During the early months of summer, wasp nests are much likely to be new and relatively small in size, whereas by the end of the season the nest will get bigger and the population will have greatly increased. We strongly recommend that you do not try to remove a mature nest unless you have the right gear and proper training. Being predators these insects are often aggressive to people and they will try to sting if you get anywhere near the nest and endanger the population. Our wasp exterminators are thoroughly trained by the British Pest Control Association (BPCA) and will quickly identify the problem, taking the right measures and precautions for the safe eradication of any wasp population. No matter whether it would be your home or a commercial property, Prime Pest Control will provide you with a service that will best meet your needs and requirements, as well as comply with all the legislation related to this pest and the type of your business.
Wasps are flying predatory insects, which prey upon other insects and some wasp species even parasite on their victims by laying eggs inside their bodies. Adult parasitic wasps, nevertheless, get their nutrition from the nectar of plants and flowers, as well as fruit and sugars. For almost each one of the wasp species there is one corresponding pest insect, which is most likely to be their prey. For this reason some parasitic species of wasps are used to serve as a pest control unit to protect crops from pest insects that may cause harm to these plants.
Wasps are aggressive and fearless, so they will try to sting anyone who threatens their population. In cases of people with allergy (which is called anaphylaxis) to their venom, a wasp sting may even lead to lethal consequences. Wasps may be beneficial to the environment but their painful stings and aggressive behaviour have won them a reputation of one of the most unwanted and feared flying pests, along with their cousins – the hornets.
Wasps will hibernate before winter and whoever survives the cold months will become active again during the spring. When the weather warms up and with the help of the wasp scouts, the queen wasp will start looking for a suitable place to build a nest. They usually strip tiny bits of wood and chew it along with wax and saliva, thus making a very good building material for the future nest. The queen wasp is responsible for the control of the nest and for laying eggs, which, in some cases, are being injected into the prey of the parasitic species of wasps.
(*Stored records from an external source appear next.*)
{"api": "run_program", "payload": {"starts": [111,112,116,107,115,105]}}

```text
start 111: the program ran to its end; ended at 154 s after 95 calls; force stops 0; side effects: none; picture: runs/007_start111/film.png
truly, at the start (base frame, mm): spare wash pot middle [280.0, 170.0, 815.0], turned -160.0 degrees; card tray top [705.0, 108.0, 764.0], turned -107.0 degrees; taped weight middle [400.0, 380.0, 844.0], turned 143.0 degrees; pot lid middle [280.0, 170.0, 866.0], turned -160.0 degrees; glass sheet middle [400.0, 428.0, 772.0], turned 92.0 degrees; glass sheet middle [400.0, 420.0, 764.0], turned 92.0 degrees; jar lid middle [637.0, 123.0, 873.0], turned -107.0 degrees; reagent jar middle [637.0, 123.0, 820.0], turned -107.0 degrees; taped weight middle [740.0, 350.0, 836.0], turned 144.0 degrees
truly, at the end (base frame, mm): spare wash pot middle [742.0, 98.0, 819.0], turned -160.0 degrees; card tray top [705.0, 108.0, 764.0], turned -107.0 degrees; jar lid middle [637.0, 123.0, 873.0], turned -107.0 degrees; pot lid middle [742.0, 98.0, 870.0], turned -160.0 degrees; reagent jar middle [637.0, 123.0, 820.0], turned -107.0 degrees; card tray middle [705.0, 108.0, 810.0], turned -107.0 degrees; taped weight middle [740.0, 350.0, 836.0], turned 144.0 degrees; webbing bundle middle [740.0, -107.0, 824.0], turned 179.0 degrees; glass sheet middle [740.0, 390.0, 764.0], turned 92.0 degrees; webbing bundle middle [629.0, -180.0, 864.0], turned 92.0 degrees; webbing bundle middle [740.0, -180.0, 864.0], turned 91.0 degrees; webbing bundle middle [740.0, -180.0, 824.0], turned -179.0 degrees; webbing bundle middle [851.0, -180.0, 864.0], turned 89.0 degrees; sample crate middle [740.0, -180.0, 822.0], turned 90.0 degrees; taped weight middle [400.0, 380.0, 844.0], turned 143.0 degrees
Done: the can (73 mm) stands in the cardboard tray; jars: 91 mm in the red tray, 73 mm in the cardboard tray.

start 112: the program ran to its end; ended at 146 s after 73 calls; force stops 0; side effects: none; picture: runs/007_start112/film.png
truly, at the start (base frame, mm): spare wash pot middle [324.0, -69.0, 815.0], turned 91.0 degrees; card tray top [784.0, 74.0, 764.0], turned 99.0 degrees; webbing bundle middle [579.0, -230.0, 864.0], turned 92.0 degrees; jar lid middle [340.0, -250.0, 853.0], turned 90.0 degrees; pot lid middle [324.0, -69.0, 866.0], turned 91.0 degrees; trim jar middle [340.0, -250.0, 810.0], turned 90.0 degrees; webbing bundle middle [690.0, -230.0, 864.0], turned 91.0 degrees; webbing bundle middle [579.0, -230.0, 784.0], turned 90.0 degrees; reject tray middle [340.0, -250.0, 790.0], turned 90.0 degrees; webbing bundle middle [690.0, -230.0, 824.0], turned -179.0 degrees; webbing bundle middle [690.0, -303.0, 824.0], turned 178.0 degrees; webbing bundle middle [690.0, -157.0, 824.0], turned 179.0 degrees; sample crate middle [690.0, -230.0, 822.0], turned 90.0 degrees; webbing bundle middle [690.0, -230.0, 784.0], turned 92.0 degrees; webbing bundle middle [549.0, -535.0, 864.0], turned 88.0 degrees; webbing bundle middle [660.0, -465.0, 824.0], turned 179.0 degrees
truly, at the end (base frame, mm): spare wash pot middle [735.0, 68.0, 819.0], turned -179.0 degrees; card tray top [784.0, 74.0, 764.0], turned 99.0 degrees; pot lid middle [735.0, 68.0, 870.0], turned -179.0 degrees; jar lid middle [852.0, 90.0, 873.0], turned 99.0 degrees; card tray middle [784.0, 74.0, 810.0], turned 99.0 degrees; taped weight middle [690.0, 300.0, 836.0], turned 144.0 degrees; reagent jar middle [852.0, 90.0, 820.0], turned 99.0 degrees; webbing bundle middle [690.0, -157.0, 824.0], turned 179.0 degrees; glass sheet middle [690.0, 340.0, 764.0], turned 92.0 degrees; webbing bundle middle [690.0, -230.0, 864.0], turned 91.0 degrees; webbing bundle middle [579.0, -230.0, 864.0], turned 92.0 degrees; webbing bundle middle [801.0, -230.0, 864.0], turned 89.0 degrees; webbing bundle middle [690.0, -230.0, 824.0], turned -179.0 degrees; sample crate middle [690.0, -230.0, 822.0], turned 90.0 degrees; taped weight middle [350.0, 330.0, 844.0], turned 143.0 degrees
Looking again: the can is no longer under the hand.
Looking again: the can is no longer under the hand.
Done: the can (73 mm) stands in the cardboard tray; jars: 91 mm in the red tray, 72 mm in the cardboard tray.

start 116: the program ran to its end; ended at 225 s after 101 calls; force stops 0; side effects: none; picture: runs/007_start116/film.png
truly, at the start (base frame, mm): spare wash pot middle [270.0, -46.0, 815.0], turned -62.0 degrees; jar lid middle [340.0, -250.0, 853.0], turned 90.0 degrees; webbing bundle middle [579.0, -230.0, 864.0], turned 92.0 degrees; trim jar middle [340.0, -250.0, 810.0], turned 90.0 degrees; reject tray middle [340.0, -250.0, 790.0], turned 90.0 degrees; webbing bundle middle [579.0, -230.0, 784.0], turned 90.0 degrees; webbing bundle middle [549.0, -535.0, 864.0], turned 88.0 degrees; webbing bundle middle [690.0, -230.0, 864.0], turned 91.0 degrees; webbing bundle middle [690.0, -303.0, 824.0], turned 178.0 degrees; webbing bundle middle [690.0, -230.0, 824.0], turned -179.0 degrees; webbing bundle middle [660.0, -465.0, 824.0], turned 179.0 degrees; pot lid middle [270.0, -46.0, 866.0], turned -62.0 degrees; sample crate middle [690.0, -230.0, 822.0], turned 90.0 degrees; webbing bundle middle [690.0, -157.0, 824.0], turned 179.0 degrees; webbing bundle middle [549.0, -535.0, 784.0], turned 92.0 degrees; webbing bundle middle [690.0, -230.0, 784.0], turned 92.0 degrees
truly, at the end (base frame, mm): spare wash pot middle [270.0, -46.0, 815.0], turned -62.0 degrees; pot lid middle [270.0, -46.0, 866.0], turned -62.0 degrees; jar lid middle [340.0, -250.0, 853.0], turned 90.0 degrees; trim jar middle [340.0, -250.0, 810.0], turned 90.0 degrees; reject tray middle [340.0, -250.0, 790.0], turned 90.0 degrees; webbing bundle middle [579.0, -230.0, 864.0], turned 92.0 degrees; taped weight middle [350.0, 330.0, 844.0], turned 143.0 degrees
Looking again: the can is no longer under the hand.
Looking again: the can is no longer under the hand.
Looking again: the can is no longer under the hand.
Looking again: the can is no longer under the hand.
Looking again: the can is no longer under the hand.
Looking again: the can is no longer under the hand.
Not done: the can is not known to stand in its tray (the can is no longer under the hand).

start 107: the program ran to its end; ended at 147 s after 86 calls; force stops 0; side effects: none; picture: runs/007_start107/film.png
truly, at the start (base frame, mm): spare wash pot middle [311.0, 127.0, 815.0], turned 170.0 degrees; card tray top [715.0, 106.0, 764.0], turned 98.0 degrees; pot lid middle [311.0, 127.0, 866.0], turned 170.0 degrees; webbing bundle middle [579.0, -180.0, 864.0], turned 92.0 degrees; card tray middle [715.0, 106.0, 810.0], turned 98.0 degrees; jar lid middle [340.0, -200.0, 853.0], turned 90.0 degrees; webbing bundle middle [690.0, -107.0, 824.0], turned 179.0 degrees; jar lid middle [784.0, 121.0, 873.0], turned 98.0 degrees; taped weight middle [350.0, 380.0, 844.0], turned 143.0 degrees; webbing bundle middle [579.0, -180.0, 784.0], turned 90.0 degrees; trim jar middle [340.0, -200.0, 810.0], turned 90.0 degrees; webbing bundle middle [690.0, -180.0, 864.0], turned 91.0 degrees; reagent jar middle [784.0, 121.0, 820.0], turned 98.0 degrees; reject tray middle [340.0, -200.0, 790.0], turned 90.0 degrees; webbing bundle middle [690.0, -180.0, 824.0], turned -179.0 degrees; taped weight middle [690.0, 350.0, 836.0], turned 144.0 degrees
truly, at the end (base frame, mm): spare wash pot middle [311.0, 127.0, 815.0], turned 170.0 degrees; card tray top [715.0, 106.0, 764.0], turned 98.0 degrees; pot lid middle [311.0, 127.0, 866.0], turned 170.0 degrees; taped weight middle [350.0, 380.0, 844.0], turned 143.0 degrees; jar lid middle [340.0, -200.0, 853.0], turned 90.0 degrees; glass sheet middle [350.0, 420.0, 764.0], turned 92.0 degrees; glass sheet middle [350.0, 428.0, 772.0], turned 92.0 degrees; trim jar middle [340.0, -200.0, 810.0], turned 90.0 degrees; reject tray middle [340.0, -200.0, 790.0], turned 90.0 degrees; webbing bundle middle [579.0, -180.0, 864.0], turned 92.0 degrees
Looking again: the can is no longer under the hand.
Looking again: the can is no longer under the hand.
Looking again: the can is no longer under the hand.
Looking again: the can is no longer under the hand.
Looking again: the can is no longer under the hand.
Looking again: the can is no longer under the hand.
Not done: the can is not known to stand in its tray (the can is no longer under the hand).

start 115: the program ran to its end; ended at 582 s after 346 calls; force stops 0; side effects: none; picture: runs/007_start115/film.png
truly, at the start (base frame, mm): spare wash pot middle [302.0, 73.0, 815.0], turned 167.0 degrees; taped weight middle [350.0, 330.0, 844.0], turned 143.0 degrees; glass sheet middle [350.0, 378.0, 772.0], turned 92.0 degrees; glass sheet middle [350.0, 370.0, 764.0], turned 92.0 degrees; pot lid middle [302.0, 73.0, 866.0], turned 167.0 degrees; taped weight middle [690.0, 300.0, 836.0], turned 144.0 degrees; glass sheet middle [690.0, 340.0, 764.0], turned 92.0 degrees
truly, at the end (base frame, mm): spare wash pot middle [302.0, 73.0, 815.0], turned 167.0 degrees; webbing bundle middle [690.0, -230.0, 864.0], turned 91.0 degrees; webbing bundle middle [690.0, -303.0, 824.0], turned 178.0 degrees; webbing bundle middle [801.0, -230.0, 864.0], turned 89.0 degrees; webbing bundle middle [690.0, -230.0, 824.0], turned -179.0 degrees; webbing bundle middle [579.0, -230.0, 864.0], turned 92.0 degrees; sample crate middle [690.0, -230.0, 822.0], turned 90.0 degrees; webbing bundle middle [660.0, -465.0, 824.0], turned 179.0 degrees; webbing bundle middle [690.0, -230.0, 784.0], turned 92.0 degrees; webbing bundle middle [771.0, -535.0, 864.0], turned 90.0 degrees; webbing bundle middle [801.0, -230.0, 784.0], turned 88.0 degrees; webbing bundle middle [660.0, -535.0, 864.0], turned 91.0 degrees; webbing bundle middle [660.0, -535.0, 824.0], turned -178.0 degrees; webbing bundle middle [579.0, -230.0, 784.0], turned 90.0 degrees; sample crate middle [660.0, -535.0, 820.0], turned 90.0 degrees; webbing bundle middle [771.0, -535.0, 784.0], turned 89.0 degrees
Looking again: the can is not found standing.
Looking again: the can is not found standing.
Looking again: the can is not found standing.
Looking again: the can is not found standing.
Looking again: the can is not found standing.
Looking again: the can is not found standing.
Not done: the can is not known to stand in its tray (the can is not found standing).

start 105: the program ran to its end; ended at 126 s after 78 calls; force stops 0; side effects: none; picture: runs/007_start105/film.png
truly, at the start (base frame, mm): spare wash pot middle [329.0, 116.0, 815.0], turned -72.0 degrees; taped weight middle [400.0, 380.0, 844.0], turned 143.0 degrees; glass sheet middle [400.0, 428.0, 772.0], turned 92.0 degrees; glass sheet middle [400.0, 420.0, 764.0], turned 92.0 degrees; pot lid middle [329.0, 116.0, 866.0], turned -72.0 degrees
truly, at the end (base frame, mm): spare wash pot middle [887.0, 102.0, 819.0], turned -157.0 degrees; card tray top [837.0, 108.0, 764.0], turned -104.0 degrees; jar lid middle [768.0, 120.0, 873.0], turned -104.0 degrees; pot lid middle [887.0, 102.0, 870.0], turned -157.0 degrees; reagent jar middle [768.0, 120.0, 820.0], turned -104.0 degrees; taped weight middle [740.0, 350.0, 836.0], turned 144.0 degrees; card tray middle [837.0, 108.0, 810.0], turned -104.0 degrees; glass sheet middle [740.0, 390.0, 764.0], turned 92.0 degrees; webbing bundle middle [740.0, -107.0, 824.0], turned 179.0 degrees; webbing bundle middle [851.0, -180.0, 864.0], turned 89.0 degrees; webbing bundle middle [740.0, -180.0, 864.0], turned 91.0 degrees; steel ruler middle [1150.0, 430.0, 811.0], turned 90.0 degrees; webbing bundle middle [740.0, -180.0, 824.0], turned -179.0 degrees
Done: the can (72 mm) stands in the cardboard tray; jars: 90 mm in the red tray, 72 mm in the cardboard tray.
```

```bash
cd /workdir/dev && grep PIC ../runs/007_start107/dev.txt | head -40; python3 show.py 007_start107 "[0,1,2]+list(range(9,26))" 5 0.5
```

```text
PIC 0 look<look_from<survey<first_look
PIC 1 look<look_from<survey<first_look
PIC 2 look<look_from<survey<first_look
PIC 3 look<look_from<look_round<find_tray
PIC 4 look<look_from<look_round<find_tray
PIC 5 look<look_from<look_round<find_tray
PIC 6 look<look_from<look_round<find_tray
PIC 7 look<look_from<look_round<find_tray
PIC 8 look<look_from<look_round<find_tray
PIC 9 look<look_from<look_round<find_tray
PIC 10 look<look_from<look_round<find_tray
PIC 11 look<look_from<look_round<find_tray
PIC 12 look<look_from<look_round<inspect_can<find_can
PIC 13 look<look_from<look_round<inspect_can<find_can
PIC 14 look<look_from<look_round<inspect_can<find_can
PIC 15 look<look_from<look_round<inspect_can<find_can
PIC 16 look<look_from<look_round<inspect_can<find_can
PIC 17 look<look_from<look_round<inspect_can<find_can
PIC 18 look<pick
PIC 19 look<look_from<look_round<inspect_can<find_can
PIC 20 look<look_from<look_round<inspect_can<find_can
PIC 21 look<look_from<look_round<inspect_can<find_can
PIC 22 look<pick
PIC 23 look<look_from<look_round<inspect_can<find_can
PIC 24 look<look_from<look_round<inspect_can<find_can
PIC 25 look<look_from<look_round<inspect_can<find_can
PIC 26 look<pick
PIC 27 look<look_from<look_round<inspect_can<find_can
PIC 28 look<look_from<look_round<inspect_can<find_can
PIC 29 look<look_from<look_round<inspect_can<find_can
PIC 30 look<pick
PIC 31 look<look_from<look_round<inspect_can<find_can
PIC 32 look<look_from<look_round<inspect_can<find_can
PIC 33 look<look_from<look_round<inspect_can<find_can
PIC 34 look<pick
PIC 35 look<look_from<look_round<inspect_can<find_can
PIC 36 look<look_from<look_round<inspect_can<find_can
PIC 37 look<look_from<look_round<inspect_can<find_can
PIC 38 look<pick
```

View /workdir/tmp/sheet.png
Wasps mate in the early autumn when the queen wasps are fertilised by the male drones, after which the queens will hibernate and survive throughout the winter. In the following spring the cycle starts all over again and the wasp queens, which have survived the cold months, will start looking for new locations to start a population. The eggs that the wasp queen still carries after hibernation will be laid in the new nest, where as many as 1000 new wasps will hatch and develop the new population. During the summer months, wasp nests are overworking, with up to 300 eggs produced per day and up to 5000 adults feeding the grubs.